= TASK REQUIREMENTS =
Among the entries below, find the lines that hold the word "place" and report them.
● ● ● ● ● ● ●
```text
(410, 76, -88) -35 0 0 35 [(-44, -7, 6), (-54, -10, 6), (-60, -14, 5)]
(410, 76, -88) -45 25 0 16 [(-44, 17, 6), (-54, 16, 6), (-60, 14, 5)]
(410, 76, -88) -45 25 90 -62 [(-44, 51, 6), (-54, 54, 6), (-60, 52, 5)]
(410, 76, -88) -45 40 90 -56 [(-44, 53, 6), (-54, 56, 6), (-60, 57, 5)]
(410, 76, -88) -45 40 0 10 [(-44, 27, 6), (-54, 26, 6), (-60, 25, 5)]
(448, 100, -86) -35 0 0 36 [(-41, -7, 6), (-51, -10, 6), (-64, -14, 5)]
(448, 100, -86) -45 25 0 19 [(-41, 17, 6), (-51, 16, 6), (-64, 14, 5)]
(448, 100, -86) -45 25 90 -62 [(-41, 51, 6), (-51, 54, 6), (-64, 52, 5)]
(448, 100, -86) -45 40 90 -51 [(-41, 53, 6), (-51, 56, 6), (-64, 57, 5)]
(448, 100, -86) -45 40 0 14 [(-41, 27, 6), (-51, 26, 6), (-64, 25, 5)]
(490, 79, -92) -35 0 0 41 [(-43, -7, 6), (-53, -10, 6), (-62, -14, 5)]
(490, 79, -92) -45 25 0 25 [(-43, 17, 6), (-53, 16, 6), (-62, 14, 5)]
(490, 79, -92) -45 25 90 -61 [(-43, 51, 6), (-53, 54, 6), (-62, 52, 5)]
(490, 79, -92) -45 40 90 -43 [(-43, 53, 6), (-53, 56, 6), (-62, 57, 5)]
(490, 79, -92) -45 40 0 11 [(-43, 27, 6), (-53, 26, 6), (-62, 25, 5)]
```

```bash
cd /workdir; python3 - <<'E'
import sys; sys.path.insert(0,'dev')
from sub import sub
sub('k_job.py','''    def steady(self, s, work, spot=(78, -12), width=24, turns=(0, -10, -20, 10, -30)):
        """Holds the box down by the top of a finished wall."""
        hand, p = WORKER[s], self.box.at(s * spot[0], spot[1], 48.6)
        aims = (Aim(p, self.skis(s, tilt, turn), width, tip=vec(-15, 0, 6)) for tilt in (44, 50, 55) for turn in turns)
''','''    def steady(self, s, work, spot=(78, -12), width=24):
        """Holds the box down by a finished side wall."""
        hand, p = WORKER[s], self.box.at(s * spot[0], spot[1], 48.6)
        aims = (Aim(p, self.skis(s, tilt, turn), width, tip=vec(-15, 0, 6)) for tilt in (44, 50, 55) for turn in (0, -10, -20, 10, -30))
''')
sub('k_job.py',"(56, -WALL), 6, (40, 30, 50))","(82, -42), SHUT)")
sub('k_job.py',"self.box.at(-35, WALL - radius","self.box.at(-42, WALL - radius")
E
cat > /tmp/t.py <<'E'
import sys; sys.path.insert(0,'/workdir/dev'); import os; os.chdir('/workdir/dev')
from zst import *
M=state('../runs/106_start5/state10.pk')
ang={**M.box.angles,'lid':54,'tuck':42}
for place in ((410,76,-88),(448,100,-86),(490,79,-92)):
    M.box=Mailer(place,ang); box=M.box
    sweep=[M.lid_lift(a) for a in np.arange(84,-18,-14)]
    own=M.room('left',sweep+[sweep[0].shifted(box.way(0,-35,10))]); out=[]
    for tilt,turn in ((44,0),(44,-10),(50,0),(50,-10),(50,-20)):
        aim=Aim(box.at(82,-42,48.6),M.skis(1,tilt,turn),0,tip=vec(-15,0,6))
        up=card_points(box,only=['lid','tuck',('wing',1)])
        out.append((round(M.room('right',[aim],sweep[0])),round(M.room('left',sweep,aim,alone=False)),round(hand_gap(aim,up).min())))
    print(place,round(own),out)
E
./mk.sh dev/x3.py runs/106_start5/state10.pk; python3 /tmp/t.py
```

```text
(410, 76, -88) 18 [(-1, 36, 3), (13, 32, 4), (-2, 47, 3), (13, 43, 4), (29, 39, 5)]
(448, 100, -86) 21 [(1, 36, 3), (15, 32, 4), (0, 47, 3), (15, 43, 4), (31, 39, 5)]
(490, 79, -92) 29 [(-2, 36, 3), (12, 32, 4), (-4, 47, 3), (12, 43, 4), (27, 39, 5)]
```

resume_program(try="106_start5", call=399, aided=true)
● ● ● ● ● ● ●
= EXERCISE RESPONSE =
for place in ((410,76,-88),(448,100,-86),(490,79,-92)):
    M.box=Mailer(place,ang); box=M.box
    print(place,round(own),out)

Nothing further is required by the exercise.